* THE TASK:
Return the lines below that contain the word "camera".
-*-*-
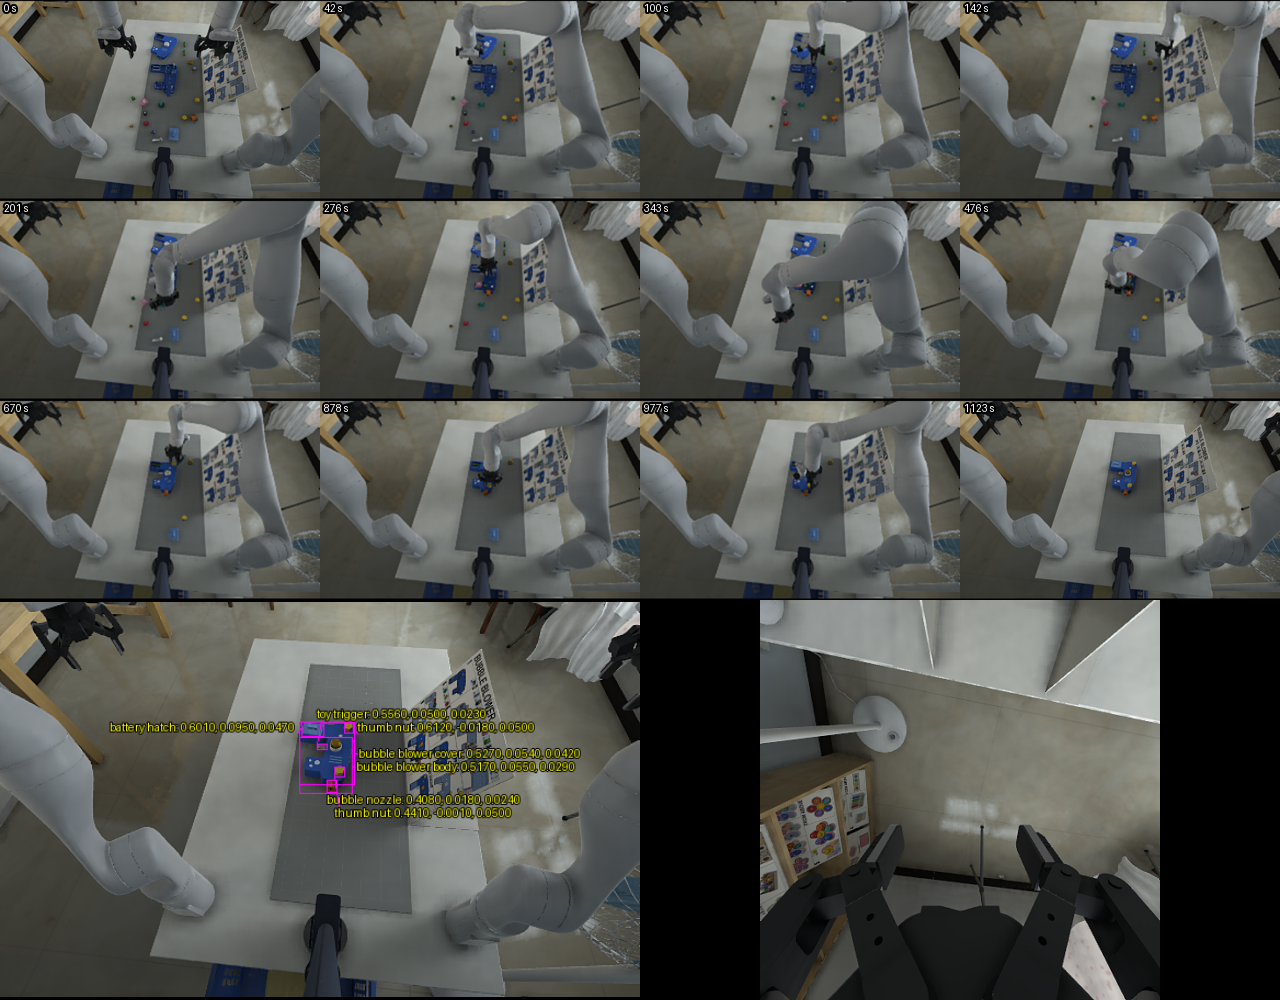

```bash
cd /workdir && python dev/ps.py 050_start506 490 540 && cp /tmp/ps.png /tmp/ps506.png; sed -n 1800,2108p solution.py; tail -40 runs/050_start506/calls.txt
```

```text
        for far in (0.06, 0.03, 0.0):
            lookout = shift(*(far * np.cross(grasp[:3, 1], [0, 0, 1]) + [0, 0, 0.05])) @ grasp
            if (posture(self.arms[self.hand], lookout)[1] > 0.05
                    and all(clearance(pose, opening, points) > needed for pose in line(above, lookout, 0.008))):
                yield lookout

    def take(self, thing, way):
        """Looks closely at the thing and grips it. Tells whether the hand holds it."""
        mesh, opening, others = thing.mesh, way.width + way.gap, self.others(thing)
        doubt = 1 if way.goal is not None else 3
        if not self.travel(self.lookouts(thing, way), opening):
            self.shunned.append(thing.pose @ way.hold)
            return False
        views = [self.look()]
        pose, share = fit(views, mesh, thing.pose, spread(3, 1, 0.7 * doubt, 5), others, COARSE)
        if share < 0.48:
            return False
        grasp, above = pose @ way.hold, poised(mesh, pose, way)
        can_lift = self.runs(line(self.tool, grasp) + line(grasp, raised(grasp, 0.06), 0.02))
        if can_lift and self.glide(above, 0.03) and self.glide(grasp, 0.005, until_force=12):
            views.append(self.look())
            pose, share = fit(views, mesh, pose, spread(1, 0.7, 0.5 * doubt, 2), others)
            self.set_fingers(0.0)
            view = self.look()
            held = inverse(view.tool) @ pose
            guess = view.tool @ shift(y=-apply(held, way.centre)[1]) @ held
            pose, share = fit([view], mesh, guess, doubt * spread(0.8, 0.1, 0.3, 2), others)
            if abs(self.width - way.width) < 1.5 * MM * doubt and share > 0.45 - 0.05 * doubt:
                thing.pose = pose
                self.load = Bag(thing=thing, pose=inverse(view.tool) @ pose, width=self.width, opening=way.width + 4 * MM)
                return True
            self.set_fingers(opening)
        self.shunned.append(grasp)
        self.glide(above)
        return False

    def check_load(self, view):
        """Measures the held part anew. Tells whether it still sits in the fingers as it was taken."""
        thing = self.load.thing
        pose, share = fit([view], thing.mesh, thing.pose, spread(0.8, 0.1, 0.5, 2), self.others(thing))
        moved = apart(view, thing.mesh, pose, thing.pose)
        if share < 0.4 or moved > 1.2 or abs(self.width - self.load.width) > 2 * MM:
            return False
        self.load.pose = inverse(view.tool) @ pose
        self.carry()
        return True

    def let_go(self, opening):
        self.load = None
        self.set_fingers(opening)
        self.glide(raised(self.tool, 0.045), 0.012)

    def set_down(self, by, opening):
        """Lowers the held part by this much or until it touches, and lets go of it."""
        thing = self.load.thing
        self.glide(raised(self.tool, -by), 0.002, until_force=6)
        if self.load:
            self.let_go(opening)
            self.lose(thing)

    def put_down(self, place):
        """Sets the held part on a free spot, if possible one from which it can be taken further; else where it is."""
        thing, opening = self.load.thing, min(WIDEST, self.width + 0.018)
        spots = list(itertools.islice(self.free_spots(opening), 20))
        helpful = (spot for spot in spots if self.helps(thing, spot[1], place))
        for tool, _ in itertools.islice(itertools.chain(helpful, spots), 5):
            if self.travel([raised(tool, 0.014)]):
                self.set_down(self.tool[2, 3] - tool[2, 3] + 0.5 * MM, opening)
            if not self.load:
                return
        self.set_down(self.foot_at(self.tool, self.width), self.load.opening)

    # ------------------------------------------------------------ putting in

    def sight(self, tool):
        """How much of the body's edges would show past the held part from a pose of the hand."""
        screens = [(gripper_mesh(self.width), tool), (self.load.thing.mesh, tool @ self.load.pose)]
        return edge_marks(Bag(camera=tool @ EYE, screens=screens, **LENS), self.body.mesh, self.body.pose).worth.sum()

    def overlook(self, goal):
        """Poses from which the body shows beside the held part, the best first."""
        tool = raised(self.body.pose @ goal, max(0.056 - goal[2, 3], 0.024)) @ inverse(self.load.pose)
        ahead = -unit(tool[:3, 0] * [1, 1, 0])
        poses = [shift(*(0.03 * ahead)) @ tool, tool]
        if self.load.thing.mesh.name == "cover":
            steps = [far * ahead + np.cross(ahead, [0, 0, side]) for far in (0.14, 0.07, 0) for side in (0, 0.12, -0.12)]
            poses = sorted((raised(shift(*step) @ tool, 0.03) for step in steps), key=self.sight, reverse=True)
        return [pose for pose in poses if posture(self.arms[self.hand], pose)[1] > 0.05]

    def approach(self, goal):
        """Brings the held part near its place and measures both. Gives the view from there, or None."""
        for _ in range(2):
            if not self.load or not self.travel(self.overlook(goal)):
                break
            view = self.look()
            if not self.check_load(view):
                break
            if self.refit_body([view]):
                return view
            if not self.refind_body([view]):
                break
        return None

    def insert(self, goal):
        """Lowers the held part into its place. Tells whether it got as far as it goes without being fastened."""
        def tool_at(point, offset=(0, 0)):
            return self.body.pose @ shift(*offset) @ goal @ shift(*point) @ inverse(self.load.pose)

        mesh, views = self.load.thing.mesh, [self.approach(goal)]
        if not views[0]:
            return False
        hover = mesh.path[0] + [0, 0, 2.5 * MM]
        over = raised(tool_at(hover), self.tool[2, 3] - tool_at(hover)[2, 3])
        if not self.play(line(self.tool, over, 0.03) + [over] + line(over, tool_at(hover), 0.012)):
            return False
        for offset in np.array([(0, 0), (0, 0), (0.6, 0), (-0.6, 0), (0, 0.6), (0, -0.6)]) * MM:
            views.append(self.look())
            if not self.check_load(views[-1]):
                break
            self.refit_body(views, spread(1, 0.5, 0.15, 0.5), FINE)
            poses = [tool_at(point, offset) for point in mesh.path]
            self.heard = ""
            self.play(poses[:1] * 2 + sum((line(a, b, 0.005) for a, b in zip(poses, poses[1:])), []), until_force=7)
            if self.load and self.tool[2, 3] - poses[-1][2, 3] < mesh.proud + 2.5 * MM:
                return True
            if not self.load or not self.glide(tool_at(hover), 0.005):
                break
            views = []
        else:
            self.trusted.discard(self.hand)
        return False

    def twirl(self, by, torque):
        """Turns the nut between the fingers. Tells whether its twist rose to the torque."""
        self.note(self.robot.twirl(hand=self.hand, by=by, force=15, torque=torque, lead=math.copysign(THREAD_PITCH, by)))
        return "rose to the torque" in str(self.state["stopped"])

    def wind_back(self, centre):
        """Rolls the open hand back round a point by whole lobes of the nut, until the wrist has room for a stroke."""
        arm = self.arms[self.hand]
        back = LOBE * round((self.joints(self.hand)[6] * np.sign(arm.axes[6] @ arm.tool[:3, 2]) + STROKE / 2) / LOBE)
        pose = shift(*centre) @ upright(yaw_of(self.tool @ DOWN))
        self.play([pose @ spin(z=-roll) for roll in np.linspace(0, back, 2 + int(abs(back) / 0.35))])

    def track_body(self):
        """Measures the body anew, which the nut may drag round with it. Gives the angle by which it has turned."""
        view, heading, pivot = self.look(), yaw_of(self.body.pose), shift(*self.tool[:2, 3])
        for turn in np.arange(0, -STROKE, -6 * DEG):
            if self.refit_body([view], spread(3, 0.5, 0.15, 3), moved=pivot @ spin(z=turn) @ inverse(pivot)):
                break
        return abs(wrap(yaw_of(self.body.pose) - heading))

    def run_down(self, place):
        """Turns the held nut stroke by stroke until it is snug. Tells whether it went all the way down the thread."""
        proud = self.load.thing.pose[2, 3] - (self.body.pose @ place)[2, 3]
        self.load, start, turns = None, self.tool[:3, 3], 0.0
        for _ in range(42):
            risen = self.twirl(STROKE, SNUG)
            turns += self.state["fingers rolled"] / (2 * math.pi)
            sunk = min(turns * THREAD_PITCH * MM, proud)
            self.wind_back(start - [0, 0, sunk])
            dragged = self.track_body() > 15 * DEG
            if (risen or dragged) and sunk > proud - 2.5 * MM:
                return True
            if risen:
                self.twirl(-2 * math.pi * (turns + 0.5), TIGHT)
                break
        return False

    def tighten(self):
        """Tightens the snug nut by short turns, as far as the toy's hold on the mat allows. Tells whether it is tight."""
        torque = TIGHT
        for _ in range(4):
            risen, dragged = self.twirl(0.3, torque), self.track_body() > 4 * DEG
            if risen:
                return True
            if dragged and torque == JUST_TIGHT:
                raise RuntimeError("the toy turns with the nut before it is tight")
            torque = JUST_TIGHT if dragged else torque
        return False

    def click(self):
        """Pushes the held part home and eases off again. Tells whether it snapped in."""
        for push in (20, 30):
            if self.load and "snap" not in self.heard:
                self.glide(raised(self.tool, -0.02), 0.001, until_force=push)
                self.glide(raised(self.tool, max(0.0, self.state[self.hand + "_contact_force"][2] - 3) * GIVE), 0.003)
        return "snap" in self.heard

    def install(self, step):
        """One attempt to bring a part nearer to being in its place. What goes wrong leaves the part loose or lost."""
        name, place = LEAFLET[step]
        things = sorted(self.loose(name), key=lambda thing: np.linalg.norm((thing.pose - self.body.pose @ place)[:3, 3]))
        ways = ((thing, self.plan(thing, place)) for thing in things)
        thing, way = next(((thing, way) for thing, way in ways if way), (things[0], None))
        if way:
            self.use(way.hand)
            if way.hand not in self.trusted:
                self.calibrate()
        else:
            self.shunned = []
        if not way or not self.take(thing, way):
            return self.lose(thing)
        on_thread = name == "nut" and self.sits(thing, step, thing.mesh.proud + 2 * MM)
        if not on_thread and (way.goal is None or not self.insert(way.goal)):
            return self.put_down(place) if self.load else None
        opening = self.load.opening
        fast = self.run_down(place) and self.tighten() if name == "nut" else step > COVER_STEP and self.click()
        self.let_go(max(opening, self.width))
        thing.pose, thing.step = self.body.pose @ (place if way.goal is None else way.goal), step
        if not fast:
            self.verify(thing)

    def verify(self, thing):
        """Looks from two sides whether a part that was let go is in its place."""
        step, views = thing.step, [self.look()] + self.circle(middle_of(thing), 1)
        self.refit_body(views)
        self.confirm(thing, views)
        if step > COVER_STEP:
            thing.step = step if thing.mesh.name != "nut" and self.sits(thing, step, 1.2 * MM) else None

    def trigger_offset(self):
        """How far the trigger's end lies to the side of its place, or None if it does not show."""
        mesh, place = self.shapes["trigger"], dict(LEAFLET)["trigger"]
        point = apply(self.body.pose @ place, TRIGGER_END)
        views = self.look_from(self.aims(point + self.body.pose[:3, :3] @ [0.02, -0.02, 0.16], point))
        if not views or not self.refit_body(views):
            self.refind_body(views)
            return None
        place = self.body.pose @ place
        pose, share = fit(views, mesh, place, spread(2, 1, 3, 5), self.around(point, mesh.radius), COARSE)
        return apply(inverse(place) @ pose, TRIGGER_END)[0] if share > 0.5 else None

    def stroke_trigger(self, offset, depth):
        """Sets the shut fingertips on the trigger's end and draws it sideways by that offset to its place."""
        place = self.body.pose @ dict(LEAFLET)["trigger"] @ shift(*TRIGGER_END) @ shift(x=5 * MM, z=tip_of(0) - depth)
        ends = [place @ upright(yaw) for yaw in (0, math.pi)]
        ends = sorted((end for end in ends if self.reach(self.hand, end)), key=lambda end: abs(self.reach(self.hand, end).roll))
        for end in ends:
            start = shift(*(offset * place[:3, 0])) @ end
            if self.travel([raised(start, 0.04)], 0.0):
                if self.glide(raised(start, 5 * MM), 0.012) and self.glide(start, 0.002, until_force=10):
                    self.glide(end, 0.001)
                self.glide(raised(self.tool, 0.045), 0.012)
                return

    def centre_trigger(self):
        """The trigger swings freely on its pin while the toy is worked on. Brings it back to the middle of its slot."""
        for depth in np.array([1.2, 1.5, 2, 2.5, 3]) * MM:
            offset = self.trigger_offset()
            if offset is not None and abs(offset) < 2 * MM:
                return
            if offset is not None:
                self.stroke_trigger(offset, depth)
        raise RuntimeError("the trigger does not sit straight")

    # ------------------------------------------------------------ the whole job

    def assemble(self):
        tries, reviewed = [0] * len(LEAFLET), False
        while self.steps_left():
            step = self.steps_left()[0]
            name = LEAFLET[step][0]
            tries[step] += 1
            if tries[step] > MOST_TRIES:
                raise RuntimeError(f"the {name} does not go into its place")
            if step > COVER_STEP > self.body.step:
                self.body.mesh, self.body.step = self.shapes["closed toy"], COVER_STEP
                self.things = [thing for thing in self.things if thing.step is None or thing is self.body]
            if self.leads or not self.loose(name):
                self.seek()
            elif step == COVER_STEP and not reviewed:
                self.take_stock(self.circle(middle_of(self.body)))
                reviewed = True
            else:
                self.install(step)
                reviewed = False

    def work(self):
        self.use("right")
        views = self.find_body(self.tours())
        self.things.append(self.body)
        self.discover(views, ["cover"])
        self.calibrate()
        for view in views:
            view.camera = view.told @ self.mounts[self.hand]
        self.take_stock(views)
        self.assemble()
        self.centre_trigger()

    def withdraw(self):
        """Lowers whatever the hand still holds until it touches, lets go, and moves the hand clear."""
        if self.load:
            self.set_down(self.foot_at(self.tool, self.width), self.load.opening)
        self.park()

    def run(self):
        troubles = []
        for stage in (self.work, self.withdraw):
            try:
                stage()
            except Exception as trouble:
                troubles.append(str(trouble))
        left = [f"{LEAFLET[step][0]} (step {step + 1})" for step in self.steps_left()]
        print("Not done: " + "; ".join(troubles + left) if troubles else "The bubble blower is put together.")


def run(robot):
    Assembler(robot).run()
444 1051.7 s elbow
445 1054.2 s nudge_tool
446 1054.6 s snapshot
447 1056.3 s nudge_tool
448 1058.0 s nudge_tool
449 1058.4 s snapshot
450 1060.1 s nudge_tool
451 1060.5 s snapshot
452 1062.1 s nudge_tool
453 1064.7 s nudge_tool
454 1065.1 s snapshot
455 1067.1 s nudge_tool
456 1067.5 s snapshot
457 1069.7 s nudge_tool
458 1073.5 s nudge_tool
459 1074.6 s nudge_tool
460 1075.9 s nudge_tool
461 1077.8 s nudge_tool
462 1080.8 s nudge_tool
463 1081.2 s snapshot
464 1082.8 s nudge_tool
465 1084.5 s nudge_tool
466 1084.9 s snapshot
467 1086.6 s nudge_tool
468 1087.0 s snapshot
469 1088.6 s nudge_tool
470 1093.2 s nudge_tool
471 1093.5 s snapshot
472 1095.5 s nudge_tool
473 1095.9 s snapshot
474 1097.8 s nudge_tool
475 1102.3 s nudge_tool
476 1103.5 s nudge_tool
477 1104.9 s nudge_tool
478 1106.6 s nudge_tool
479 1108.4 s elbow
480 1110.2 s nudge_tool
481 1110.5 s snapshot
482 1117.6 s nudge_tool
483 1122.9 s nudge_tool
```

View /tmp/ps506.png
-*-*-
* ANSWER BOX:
        return edge_marks(Bag(camera=tool @ EYE, screens=screens, **LENS), self.body.mesh, self.body.pose).worth.sum()
            view.camera = view.told @ self.mounts[self.hand]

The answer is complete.